La cour du conservatoire

Date 15-08-2013 17:56:37 | Catégorie : Poèmes confirmés


Un Ange était tombé dans la sublime cour
D’un antique palais de la Sérénissime :
Des murs qui palissaient, des statues de l’Amour,
Un babil argentin et quelques hautes cimes.

La journée débutait et l’ombre et la lumière
À peine commençaient leurs danses enivrées ;
Le grand astre rythmait la transe journalière
Qui devait se jouer sur la terre cuivrée.

La paroi projetait sa fraicheur dans la cour ;
Les cyprès la suivait, ainsi que la fontaine,
Mais le grand querelleur, au gré de son parcours,
Chassait en pas croisés l’ombre fière et hautaine.

Mais voilà arriver dans la voûte azurée
Poussé par quelque vent un immense nuage.
Il recouvre Hélios : l’astre démesuré
Un instant seulement ne danse avec l’ombrage.

Puis le grand astre d’or, récupérant ses droits
Grâce à l’appui soudain d’un fils du vieil Eole,
Mène à nouveau la danse et redevient le roi
Du bal qui se jouait loin de son auréole.

Le bel enfant de nue, tombé, était heureux
De l’intime expression d’un charme désuet ;
Il se taisait ainsi que se tait l’amoureux
Mais ce n’est point la vue qui le laissait muet.

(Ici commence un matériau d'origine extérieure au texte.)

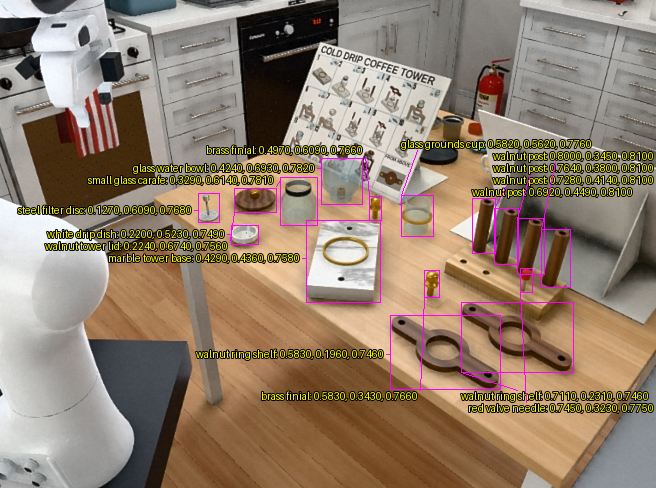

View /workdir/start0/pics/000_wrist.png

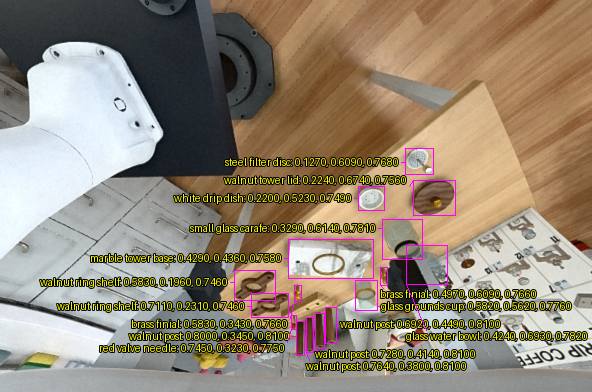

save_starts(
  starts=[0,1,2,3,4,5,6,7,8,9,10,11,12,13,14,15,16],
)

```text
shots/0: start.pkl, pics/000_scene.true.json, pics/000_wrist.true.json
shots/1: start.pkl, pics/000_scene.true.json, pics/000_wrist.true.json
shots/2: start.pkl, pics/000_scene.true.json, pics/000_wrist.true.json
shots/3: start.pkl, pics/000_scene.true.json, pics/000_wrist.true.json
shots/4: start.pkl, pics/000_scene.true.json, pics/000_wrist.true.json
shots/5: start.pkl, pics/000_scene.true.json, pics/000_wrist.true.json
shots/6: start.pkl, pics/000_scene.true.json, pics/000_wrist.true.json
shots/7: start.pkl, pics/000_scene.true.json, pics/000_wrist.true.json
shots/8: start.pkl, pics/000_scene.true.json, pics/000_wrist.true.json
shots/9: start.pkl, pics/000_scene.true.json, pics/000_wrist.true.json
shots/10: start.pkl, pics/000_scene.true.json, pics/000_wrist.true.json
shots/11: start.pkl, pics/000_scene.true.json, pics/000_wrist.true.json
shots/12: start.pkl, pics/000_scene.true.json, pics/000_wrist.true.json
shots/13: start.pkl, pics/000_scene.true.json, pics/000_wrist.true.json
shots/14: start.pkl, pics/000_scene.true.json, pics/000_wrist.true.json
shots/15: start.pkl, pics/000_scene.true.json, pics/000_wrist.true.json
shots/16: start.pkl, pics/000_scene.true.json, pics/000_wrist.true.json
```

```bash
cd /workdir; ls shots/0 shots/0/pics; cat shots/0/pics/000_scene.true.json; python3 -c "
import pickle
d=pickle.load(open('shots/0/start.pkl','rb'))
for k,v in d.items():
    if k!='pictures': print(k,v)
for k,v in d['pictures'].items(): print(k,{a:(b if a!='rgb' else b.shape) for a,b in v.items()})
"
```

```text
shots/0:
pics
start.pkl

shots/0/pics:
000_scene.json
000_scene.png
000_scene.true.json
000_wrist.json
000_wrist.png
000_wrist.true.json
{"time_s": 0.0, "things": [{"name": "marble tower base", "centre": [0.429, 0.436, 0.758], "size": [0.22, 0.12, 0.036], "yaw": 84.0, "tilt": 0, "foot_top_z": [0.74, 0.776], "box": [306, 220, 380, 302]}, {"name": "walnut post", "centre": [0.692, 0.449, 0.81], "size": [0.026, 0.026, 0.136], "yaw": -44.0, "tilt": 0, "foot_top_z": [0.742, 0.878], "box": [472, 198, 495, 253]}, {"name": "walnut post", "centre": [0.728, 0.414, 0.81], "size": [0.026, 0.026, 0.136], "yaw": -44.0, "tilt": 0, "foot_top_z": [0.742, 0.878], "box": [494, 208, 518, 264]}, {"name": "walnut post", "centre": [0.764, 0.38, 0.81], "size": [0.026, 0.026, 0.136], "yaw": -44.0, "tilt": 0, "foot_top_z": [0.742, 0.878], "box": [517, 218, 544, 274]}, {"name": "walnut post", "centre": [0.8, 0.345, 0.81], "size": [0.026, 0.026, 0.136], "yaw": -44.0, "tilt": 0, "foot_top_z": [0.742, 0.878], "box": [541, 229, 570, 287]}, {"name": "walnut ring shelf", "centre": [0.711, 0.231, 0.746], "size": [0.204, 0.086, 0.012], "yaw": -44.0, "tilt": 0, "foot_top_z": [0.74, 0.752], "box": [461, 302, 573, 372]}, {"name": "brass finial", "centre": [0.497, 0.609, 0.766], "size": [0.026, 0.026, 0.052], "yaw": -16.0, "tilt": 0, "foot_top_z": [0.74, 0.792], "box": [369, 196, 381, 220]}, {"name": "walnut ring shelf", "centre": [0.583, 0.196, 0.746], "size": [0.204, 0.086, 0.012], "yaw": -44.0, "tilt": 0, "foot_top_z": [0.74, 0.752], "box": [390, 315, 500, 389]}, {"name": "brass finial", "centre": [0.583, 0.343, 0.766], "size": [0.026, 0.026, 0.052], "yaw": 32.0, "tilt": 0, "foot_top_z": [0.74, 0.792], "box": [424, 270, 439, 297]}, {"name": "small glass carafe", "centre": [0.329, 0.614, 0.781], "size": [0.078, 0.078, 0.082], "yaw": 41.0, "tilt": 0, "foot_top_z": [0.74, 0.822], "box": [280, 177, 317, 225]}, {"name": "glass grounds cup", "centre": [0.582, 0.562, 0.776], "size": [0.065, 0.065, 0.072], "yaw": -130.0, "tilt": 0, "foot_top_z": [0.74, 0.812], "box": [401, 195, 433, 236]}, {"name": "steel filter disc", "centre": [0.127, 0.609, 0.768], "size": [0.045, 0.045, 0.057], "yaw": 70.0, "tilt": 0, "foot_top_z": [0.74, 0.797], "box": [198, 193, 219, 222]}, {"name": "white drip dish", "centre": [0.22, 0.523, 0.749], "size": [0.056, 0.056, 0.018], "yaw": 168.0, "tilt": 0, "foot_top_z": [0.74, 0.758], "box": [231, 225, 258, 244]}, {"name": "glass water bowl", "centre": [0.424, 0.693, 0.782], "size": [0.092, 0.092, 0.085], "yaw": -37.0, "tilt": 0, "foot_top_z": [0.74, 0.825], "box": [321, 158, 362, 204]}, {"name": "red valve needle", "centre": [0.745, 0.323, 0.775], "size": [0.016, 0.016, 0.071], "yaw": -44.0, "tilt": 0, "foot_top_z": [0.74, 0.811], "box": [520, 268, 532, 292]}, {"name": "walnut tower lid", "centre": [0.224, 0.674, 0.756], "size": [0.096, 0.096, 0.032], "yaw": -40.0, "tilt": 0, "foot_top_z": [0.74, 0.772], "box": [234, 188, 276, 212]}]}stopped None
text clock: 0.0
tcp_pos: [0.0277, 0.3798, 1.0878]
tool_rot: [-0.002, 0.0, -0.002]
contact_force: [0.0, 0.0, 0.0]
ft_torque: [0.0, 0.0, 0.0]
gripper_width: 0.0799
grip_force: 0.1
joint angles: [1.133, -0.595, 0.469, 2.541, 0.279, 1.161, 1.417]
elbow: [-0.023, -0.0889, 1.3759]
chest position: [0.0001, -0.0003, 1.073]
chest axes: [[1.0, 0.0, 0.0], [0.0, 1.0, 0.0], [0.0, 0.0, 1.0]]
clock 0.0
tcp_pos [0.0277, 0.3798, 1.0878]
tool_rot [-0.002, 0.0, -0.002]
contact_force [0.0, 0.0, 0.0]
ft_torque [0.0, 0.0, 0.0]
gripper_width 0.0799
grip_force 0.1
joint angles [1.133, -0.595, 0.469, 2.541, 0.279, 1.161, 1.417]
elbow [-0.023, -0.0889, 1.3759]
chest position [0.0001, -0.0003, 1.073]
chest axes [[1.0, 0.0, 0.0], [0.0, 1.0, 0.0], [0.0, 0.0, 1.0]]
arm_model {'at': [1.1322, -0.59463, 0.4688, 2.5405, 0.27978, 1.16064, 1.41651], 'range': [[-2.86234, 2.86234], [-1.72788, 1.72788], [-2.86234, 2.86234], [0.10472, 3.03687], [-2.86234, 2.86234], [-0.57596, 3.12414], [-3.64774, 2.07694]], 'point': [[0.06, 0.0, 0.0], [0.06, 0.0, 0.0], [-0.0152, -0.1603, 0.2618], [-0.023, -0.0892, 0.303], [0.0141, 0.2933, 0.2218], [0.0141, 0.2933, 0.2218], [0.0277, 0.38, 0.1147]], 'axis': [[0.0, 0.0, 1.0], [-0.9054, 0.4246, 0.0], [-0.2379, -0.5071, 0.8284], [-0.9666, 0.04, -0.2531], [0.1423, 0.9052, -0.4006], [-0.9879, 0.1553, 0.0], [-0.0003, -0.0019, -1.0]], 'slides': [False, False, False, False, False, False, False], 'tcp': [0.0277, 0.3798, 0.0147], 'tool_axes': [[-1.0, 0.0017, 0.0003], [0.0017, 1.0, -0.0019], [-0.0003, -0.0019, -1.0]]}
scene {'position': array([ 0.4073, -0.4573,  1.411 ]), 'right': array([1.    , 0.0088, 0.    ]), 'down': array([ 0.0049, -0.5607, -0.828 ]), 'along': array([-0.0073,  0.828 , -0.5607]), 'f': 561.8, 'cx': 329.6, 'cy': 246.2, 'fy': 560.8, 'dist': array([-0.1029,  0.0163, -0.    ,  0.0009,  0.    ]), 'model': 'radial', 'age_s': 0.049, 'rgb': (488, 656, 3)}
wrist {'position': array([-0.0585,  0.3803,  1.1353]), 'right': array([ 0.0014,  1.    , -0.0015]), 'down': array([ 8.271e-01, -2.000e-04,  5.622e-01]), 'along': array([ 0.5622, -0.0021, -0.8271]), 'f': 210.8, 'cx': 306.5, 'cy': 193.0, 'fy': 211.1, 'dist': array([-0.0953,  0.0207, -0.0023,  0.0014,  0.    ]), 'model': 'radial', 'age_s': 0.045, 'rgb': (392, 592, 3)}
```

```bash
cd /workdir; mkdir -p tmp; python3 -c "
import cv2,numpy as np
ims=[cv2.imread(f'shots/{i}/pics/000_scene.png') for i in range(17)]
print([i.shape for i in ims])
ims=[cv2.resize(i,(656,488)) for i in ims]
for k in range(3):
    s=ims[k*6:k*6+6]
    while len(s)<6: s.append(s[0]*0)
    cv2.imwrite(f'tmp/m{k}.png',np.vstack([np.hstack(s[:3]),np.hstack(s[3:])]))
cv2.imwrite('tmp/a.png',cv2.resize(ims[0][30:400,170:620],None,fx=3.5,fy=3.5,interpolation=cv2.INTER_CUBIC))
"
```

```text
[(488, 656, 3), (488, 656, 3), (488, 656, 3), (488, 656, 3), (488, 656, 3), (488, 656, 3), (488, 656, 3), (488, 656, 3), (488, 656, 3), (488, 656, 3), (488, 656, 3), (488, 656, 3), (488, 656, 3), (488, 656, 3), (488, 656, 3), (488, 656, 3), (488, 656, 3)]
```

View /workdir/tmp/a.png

Car il n’y avait pas que l’unique tableau,
Que les quatre parois aux allures gothiques,
Que les haies élevées, que le pré et que l’eau :
La vie était ailleurs, dans les sons harmoniques.

Derrière les murs aux épaisses parois,
Par delà les carreaux recouverts des tentures,
Loin de l’astre doré qui croit et qui décroit,
Résonnaient quelques sons, des perles sans parure.

Un clavier moquait le virtuose hongrois
Par quelques parodies offertes par Doucet,
Un autre récitait, d’un timbre plein de joie,
D’un brillant autrichien un charmant menuet.

A quelques pas de là se lamentaient les cordes.
Un artiste sensible, effleurant l’ivoirin,
Faisait connaître à tous l’éternelle discorde
Du jour et de la nuit : il jouait du Chopin.

Le nocturne sonnait loin des bruits de la terre.
Pourtant lui répondaient, sous les planches scolaires,
Des accords accablants tout emprunts de mystère,
Un piano, une voix : les Lieder de Schubert.

Dans la pièce à côté, un charmant clavecin
Laissait monter dans l’air des notes de Rameau.
Dans un autre salon, l’illustre Couperin
Ecoutait résonner les sons de ses morceaux.